Поэтому переодеваюсь быстро, чтоб выйти отсюда поскорее. И так мы с Антоном последние остались.
Я сначала не понимаю, почему он так странно смотрит и отчего вдруг отвернулся, словно стесняется меня.
— Ты чего? Спятил совсем?
— Ну это, ты не обижайся. Но я ж не знаю — вдруг ты и вправду голубой. Ну говорят же. У вас же в театрах это модно.
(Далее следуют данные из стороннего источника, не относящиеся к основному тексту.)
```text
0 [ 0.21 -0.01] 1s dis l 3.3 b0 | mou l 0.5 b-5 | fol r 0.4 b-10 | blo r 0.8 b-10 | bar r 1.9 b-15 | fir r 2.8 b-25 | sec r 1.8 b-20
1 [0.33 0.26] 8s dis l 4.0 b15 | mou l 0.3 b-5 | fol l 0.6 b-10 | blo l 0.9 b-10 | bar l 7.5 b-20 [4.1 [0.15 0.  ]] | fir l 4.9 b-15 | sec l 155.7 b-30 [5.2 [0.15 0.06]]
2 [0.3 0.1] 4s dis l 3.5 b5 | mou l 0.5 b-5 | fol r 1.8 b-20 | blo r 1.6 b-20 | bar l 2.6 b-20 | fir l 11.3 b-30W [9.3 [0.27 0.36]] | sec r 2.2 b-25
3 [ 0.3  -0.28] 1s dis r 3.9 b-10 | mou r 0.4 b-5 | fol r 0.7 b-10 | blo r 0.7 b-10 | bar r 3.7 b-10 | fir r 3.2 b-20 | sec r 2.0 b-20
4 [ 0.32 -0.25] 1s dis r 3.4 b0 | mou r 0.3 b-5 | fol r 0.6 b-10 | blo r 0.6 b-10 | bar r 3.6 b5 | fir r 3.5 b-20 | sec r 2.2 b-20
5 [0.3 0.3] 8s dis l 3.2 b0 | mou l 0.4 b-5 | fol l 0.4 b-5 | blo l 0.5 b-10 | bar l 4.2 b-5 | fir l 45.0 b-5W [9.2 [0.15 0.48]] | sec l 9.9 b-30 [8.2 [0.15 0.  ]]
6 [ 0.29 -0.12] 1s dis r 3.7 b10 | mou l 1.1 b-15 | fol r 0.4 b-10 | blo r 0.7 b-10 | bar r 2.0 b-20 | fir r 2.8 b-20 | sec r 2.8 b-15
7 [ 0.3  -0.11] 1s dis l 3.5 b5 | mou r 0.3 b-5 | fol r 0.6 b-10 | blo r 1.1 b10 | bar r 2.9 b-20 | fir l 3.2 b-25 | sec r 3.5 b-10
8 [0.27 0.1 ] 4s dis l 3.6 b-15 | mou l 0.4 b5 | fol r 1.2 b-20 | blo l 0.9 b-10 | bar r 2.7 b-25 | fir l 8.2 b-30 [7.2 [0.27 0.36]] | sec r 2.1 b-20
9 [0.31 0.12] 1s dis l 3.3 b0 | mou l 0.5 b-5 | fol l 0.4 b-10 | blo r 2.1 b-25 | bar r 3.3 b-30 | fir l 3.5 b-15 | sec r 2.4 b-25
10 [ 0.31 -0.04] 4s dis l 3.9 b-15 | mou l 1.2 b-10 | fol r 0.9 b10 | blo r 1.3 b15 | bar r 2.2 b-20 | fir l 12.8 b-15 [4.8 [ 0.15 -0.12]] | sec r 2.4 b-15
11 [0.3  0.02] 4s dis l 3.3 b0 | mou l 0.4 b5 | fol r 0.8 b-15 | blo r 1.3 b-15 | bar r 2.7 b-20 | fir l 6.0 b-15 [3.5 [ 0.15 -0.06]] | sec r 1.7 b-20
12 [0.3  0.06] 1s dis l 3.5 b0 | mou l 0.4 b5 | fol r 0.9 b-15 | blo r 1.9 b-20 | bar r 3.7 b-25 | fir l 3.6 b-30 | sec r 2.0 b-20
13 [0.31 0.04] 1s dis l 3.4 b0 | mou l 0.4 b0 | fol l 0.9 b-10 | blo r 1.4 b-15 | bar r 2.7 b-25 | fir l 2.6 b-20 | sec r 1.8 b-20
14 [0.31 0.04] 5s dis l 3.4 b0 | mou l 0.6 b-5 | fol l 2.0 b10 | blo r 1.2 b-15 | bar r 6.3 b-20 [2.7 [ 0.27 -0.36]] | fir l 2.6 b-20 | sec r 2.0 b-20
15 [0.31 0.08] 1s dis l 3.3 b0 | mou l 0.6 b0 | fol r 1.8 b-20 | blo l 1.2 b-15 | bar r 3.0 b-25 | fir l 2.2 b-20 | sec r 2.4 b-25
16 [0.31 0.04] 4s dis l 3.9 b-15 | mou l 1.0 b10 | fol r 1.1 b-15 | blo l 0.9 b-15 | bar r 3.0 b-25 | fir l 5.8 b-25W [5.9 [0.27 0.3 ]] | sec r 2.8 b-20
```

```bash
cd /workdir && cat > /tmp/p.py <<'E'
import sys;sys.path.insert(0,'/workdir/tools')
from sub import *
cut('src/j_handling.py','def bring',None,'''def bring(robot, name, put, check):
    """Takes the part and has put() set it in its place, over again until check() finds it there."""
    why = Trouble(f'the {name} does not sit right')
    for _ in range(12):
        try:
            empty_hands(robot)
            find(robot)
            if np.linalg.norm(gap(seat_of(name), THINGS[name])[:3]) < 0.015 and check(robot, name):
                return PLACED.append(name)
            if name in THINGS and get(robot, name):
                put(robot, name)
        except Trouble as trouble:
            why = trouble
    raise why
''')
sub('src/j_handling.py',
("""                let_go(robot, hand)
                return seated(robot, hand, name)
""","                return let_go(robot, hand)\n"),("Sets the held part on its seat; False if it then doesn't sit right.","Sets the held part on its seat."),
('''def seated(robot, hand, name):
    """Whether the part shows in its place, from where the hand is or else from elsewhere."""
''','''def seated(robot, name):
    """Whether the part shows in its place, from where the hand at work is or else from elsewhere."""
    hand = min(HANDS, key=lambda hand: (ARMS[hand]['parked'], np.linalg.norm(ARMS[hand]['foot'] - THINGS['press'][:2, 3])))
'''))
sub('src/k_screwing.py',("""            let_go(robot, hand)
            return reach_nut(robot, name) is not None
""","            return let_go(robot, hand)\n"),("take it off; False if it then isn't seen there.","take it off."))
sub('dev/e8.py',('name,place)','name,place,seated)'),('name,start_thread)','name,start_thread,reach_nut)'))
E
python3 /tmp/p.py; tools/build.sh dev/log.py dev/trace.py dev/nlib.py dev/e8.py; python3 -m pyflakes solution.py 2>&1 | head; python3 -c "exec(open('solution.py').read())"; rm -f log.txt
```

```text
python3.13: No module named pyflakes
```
— Говорят? — мне кажется, у меня закончился воздух и взять его неоткуда, чтоб вздохнуть. — Кто говорит?
— Ну, говорят.
И Антон отводит взгляд. И я отвожу. Я не могу смотреть ему в глаза — то ли из-за стыда, то ли от того, что лицо мое стало горячим и красным, а то ли из-за страха…
А он только бормочет:
— Ты просто непонятный стал, чудной какой-то. Не как мы.
Понедельник — это одиночество, совершенно точно. Если бы все дни были понедельниками — что тогда?
Даже самые грустные вторники лучше веселых понедельников.
Вторник — последний день Лёлика в театре. Мне все кажется, что Олежек вот-вот передумает и все останется как раньше.
— Гриня, отнеси-ка эскизы художникам, — говорит Мама Карло. А Лёлик глядит поверх очков, как я хватаю толстую папку с разлохматившимися от времени краями. Глядит и выглаживает пальцами кусочек газеты, размоченной в клее, налепленной на пластилиновую болванку — когда-нибудь это будет маска, большеротая и лупоглазая.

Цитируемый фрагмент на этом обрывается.